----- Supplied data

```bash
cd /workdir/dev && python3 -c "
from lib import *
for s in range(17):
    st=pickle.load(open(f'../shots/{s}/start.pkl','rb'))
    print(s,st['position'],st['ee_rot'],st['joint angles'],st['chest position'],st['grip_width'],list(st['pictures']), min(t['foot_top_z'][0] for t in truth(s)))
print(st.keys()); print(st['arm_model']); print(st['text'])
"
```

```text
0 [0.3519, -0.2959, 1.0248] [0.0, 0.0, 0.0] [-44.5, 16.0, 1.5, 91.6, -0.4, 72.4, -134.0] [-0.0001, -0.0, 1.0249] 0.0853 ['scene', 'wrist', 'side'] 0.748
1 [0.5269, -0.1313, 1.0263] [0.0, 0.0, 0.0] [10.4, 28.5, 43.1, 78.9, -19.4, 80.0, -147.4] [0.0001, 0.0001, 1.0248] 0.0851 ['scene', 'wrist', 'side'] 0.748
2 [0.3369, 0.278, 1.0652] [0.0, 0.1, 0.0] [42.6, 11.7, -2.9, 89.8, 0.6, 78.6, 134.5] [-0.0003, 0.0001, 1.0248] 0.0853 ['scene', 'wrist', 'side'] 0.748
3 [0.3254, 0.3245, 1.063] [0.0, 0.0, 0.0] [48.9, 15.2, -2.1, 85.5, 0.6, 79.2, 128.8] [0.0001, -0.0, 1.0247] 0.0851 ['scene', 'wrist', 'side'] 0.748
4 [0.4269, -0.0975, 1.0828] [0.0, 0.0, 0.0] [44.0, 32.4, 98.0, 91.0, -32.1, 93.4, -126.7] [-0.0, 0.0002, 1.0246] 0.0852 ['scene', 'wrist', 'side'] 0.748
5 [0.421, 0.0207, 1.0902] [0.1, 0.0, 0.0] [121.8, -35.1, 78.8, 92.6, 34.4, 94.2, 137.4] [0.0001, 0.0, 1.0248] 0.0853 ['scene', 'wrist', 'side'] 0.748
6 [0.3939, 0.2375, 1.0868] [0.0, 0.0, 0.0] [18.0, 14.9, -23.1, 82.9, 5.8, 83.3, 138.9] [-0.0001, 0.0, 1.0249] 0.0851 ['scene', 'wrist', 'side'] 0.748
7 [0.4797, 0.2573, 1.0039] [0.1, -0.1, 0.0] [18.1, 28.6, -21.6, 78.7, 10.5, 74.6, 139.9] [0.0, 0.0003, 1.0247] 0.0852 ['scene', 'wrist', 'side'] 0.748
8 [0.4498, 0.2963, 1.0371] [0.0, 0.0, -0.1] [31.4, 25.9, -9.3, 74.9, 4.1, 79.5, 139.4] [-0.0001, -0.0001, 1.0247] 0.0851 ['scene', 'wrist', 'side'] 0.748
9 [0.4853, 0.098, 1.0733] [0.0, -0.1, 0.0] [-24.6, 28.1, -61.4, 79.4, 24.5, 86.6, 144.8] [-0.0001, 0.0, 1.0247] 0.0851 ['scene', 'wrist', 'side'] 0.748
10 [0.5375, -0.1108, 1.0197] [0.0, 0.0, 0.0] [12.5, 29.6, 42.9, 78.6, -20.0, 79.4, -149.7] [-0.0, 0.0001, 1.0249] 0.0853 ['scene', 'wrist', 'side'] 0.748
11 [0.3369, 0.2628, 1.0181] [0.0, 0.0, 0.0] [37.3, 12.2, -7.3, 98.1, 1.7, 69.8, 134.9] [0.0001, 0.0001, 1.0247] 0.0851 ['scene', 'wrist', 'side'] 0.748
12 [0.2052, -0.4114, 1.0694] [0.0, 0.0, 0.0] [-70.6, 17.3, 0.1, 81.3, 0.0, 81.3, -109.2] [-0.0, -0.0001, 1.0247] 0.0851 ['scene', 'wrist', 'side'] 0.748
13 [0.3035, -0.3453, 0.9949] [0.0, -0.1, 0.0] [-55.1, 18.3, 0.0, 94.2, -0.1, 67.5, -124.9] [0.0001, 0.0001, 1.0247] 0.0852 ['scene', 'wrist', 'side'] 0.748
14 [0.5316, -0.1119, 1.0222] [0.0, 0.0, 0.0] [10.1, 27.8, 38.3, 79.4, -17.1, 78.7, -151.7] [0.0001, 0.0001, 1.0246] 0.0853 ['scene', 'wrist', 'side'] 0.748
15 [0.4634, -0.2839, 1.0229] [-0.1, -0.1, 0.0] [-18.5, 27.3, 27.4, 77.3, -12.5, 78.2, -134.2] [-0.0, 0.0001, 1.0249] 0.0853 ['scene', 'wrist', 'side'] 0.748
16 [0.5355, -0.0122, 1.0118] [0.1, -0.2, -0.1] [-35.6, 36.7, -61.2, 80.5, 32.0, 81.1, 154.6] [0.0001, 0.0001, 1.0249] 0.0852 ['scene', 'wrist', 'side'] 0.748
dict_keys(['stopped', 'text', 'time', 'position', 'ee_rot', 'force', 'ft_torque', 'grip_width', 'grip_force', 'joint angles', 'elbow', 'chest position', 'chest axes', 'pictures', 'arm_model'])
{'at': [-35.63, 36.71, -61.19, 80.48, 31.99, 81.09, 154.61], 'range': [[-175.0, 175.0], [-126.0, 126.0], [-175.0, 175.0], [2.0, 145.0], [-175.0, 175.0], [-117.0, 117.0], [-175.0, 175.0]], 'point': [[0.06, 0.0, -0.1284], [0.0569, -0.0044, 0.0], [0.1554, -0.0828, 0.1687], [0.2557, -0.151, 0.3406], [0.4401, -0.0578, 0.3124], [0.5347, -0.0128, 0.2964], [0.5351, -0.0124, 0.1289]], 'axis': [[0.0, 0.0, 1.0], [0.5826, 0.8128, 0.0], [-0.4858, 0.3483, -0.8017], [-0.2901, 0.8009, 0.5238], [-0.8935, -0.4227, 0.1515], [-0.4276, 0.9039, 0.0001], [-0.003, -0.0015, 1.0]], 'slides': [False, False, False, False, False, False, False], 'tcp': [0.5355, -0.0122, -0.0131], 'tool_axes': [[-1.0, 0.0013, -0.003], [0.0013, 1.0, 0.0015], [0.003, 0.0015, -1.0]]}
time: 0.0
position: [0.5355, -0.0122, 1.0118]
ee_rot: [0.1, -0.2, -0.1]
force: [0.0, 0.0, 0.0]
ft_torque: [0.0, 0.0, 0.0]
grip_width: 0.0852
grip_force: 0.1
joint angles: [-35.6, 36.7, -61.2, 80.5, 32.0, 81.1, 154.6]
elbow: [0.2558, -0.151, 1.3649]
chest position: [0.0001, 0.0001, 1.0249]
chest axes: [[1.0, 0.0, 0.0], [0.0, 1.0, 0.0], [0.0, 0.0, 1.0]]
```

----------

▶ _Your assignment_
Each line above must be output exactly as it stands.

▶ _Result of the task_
```bash
cd /workdir/dev && python3 -c "
from lib import *
for s in range(17):
    st=pickle.load(open(f'../shots/{s}/start.pkl','rb'))
    print(s,st['position'],st['ee_rot'],st['joint angles'],st['chest position'],st['grip_width'],list(st['pictures']), min(t['foot_top_z'][0] for t in truth(s)))
print(st.keys()); print(st['arm_model']); print(st['text'])
"
```

```text
0 [0.3519, -0.2959, 1.0248] [0.0, 0.0, 0.0] [-44.5, 16.0, 1.5, 91.6, -0.4, 72.4, -134.0] [-0.0001, -0.0, 1.0249] 0.0853 ['scene', 'wrist', 'side'] 0.748
1 [0.5269, -0.1313, 1.0263] [0.0, 0.0, 0.0] [10.4, 28.5, 43.1, 78.9, -19.4, 80.0, -147.4] [0.0001, 0.0001, 1.0248] 0.0851 ['scene', 'wrist', 'side'] 0.748
2 [0.3369, 0.278, 1.0652] [0.0, 0.1, 0.0] [42.6, 11.7, -2.9, 89.8, 0.6, 78.6, 134.5] [-0.0003, 0.0001, 1.0248] 0.0853 ['scene', 'wrist', 'side'] 0.748
3 [0.3254, 0.3245, 1.063] [0.0, 0.0, 0.0] [48.9, 15.2, -2.1, 85.5, 0.6, 79.2, 128.8] [0.0001, -0.0, 1.0247] 0.0851 ['scene', 'wrist', 'side'] 0.748
4 [0.4269, -0.0975, 1.0828] [0.0, 0.0, 0.0] [44.0, 32.4, 98.0, 91.0, -32.1, 93.4, -126.7] [-0.0, 0.0002, 1.0246] 0.0852 ['scene', 'wrist', 'side'] 0.748
5 [0.421, 0.0207, 1.0902] [0.1, 0.0, 0.0] [121.8, -35.1, 78.8, 92.6, 34.4, 94.2, 137.4] [0.0001, 0.0, 1.0248] 0.0853 ['scene', 'wrist', 'side'] 0.748
6 [0.3939, 0.2375, 1.0868] [0.0, 0.0, 0.0] [18.0, 14.9, -23.1, 82.9, 5.8, 83.3, 138.9] [-0.0001, 0.0, 1.0249] 0.0851 ['scene', 'wrist', 'side'] 0.748
7 [0.4797, 0.2573, 1.0039] [0.1, -0.1, 0.0] [18.1, 28.6, -21.6, 78.7, 10.5, 74.6, 139.9] [0.0, 0.0003, 1.0247] 0.0852 ['scene', 'wrist', 'side'] 0.748
8 [0.4498, 0.2963, 1.0371] [0.0, 0.0, -0.1] [31.4, 25.9, -9.3, 74.9, 4.1, 79.5, 139.4] [-0.0001, -0.0001, 1.0247] 0.0851 ['scene', 'wrist', 'side'] 0.748
9 [0.4853, 0.098, 1.0733] [0.0, -0.1, 0.0] [-24.6, 28.1, -61.4, 79.4, 24.5, 86.6, 144.8] [-0.0001, 0.0, 1.0247] 0.0851 ['scene', 'wrist', 'side'] 0.748
10 [0.5375, -0.1108, 1.0197] [0.0, 0.0, 0.0] [12.5, 29.6, 42.9, 78.6, -20.0, 79.4, -149.7] [-0.0, 0.0001, 1.0249] 0.0853 ['scene', 'wrist', 'side'] 0.748
11 [0.3369, 0.2628, 1.0181] [0.0, 0.0, 0.0] [37.3, 12.2, -7.3, 98.1, 1.7, 69.8, 134.9] [0.0001, 0.0001, 1.0247] 0.0851 ['scene', 'wrist', 'side'] 0.748
12 [0.2052, -0.4114, 1.0694] [0.0, 0.0, 0.0] [-70.6, 17.3, 0.1, 81.3, 0.0, 81.3, -109.2] [-0.0, -0.0001, 1.0247] 0.0851 ['scene', 'wrist', 'side'] 0.748
13 [0.3035, -0.3453, 0.9949] [0.0, -0.1, 0.0] [-55.1, 18.3, 0.0, 94.2, -0.1, 67.5, -124.9] [0.0001, 0.0001, 1.0247] 0.0852 ['scene', 'wrist', 'side'] 0.748
14 [0.5316, -0.1119, 1.0222] [0.0, 0.0, 0.0] [10.1, 27.8, 38.3, 79.4, -17.1, 78.7, -151.7] [0.0001, 0.0001, 1.0246] 0.0853 ['scene', 'wrist', 'side'] 0.748
15 [0.4634, -0.2839, 1.0229] [-0.1, -0.1, 0.0] [-18.5, 27.3, 27.4, 77.3, -12.5, 78.2, -134.2] [-0.0, 0.0001, 1.0249] 0.0853 ['scene', 'wrist', 'side'] 0.748
16 [0.5355, -0.0122, 1.0118] [0.1, -0.2, -0.1] [-35.6, 36.7, -61.2, 80.5, 32.0, 81.1, 154.6] [0.0001, 0.0001, 1.0249] 0.0852 ['scene', 'wrist', 'side'] 0.748
dict_keys(['stopped', 'text', 'time', 'position', 'ee_rot', 'force', 'ft_torque', 'grip_width', 'grip_force', 'joint angles', 'elbow', 'chest position', 'chest axes', 'pictures', 'arm_model'])
{'at': [-35.63, 36.71, -61.19, 80.48, 31.99, 81.09, 154.61], 'range': [[-175.0, 175.0], [-126.0, 126.0], [-175.0, 175.0], [2.0, 145.0], [-175.0, 175.0], [-117.0, 117.0], [-175.0, 175.0]], 'point': [[0.06, 0.0, -0.1284], [0.0569, -0.0044, 0.0], [0.1554, -0.0828, 0.1687], [0.2557, -0.151, 0.3406], [0.4401, -0.0578, 0.3124], [0.5347, -0.0128, 0.2964], [0.5351, -0.0124, 0.1289]], 'axis': [[0.0, 0.0, 1.0], [0.5826, 0.8128, 0.0], [-0.4858, 0.3483, -0.8017], [-0.2901, 0.8009, 0.5238], [-0.8935, -0.4227, 0.1515], [-0.4276, 0.9039, 0.0001], [-0.003, -0.0015, 1.0]], 'slides': [False, False, False, False, False, False, False], 'tcp': [0.5355, -0.0122, -0.0131], 'tool_axes': [[-1.0, 0.0013, -0.003], [0.0013, 1.0, 0.0015], [0.003, 0.0015, -1.0]]}
time: 0.0
position: [0.5355, -0.0122, 1.0118]
ee_rot: [0.1, -0.2, -0.1]
force: [0.0, 0.0, 0.0]
ft_torque: [0.0, 0.0, 0.0]
grip_width: 0.0852
grip_force: 0.1
joint angles: [-35.6, 36.7, -61.2, 80.5, 32.0, 81.1, 154.6]
elbow: [0.2558, -0.151, 1.3649]
chest position: [0.0001, 0.0001, 1.0249]
chest axes: [[1.0, 0.0, 0.0], [0.0, 1.0, 0.0], [0.0, 0.0, 1.0]]
```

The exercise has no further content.